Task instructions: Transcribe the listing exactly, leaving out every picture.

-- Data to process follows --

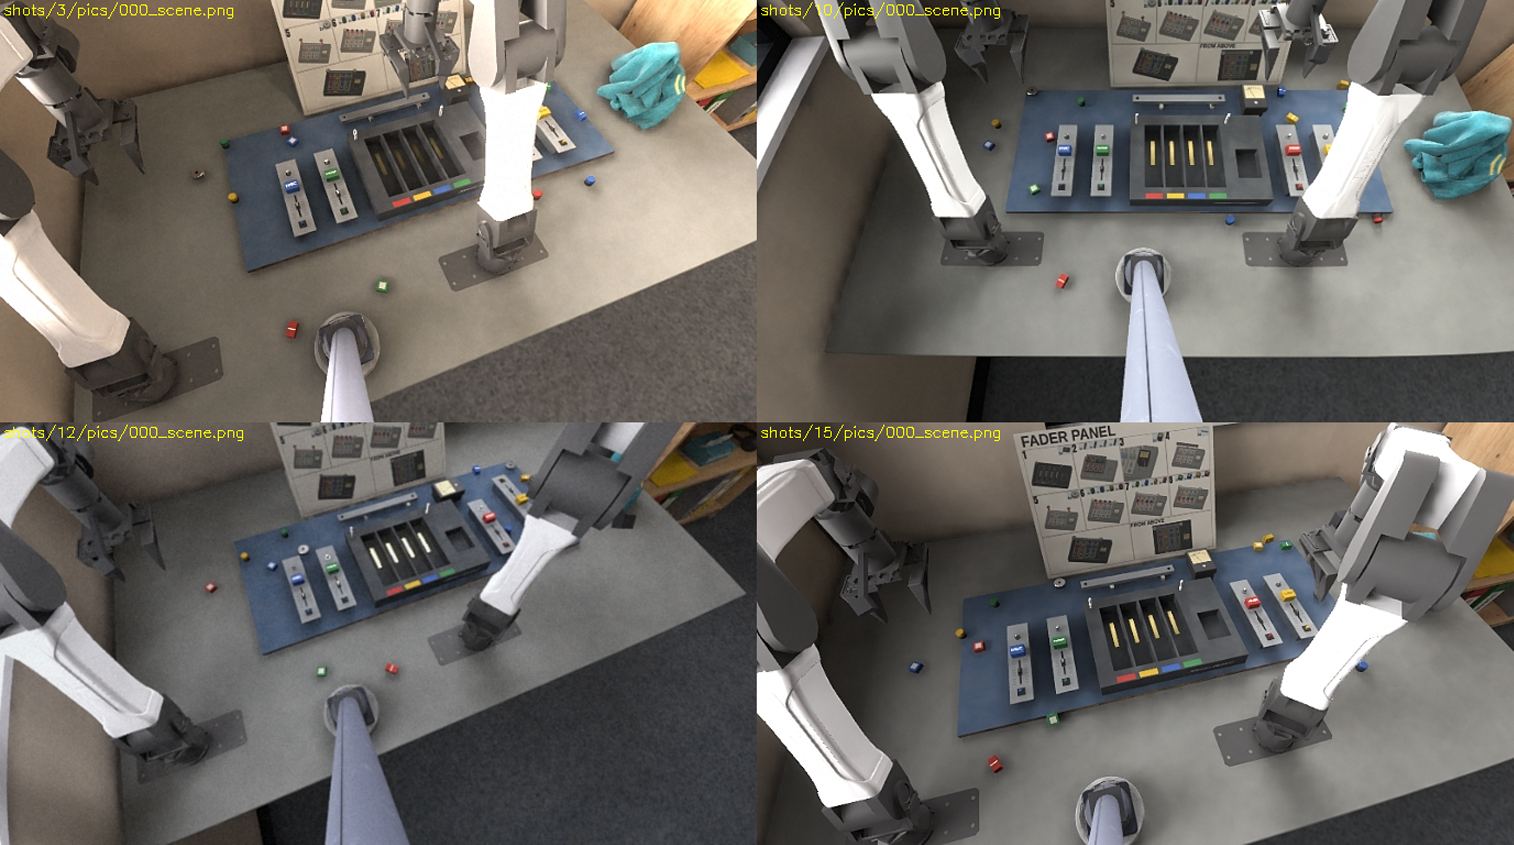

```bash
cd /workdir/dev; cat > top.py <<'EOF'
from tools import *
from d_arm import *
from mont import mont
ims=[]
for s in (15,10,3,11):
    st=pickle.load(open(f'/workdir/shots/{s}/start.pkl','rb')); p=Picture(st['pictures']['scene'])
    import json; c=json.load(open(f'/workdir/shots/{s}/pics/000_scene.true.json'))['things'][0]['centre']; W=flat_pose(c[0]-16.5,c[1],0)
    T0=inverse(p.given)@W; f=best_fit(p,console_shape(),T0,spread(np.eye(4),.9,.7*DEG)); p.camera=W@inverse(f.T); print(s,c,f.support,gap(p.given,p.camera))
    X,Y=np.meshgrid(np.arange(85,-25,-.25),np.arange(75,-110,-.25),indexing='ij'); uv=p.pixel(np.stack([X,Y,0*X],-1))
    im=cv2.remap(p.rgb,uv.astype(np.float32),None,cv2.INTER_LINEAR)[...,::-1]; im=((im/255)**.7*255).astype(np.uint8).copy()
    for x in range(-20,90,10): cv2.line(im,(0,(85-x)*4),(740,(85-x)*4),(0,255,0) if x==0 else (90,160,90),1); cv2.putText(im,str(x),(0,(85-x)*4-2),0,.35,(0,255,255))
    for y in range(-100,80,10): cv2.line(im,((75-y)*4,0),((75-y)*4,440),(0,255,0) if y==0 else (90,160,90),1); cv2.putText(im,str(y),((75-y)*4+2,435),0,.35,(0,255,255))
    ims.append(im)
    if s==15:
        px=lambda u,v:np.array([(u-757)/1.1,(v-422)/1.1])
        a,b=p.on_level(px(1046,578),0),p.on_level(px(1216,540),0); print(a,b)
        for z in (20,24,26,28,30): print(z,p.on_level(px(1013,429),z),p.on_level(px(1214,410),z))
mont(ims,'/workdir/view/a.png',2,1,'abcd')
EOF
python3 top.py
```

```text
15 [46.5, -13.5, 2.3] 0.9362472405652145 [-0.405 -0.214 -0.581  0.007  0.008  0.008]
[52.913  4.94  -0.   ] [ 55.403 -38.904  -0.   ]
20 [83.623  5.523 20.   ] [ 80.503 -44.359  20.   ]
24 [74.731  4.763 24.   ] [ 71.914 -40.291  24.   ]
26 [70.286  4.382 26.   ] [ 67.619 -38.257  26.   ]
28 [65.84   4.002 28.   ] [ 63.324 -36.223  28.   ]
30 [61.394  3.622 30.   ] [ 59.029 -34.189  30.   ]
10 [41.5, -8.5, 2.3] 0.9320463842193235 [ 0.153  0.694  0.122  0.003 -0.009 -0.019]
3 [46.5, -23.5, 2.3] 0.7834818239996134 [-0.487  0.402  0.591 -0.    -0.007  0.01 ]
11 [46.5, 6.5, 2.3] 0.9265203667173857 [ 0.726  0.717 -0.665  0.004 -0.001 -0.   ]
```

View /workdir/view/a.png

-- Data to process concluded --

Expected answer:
```bash
cd /workdir/dev; cat > top.py <<'EOF'
from tools import *
from d_arm import *
from mont import mont
ims=[]
for s in (15,10,3,11):
    st=pickle.load(open(f'/workdir/shots/{s}/start.pkl','rb')); p=Picture(st['pictures']['scene'])
    import json; c=json.load(open(f'/workdir/shots/{s}/pics/000_scene.true.json'))['things'][0]['centre']; W=flat_pose(c[0]-16.5,c[1],0)
    T0=inverse(p.given)@W; f=best_fit(p,console_shape(),T0,spread(np.eye(4),.9,.7*DEG)); p.camera=W@inverse(f.T); print(s,c,f.support,gap(p.given,p.camera))
    X,Y=np.meshgrid(np.arange(85,-25,-.25),np.arange(75,-110,-.25),indexing='ij'); uv=p.pixel(np.stack([X,Y,0*X],-1))
    im=cv2.remap(p.rgb,uv.astype(np.float32),None,cv2.INTER_LINEAR)[...,::-1]; im=((im/255)**.7*255).astype(np.uint8).copy()
    for x in range(-20,90,10): cv2.line(im,(0,(85-x)*4),(740,(85-x)*4),(0,255,0) if x==0 else (90,160,90),1); cv2.putText(im,str(x),(0,(85-x)*4-2),0,.35,(0,255,255))
    for y in range(-100,80,10): cv2.line(im,((75-y)*4,0),((75-y)*4,440),(0,255,0) if y==0 else (90,160,90),1); cv2.putText(im,str(y),((75-y)*4+2,435),0,.35,(0,255,255))
    ims.append(im)
    if s==15:
        px=lambda u,v:np.array([(u-757)/1.1,(v-422)/1.1])
        a,b=p.on_level(px(1046,578),0),p.on_level(px(1216,540),0); print(a,b)
        for z in (20,24,26,28,30): print(z,p.on_level(px(1013,429),z),p.on_level(px(1214,410),z))
mont(ims,'/workdir/view/a.png',2,1,'abcd')
EOF
python3 top.py
```

```text
15 [46.5, -13.5, 2.3] 0.9362472405652145 [-0.405 -0.214 -0.581  0.007  0.008  0.008]
[52.913  4.94  -0.   ] [ 55.403 -38.904  -0.   ]
20 [83.623  5.523 20.   ] [ 80.503 -44.359  20.   ]
24 [74.731  4.763 24.   ] [ 71.914 -40.291  24.   ]
26 [70.286  4.382 26.   ] [ 67.619 -38.257  26.   ]
28 [65.84   4.002 28.   ] [ 63.324 -36.223  28.   ]
30 [61.394  3.622 30.   ] [ 59.029 -34.189  30.   ]
10 [41.5, -8.5, 2.3] 0.9320463842193235 [ 0.153  0.694  0.122  0.003 -0.009 -0.019]
3 [46.5, -23.5, 2.3] 0.7834818239996134 [-0.487  0.402  0.591 -0.    -0.007  0.01 ]
11 [46.5, 6.5, 2.3] 0.9265203667173857 [ 0.726  0.717 -0.665  0.004 -0.001 -0.   ]
```

View /workdir/view/a.png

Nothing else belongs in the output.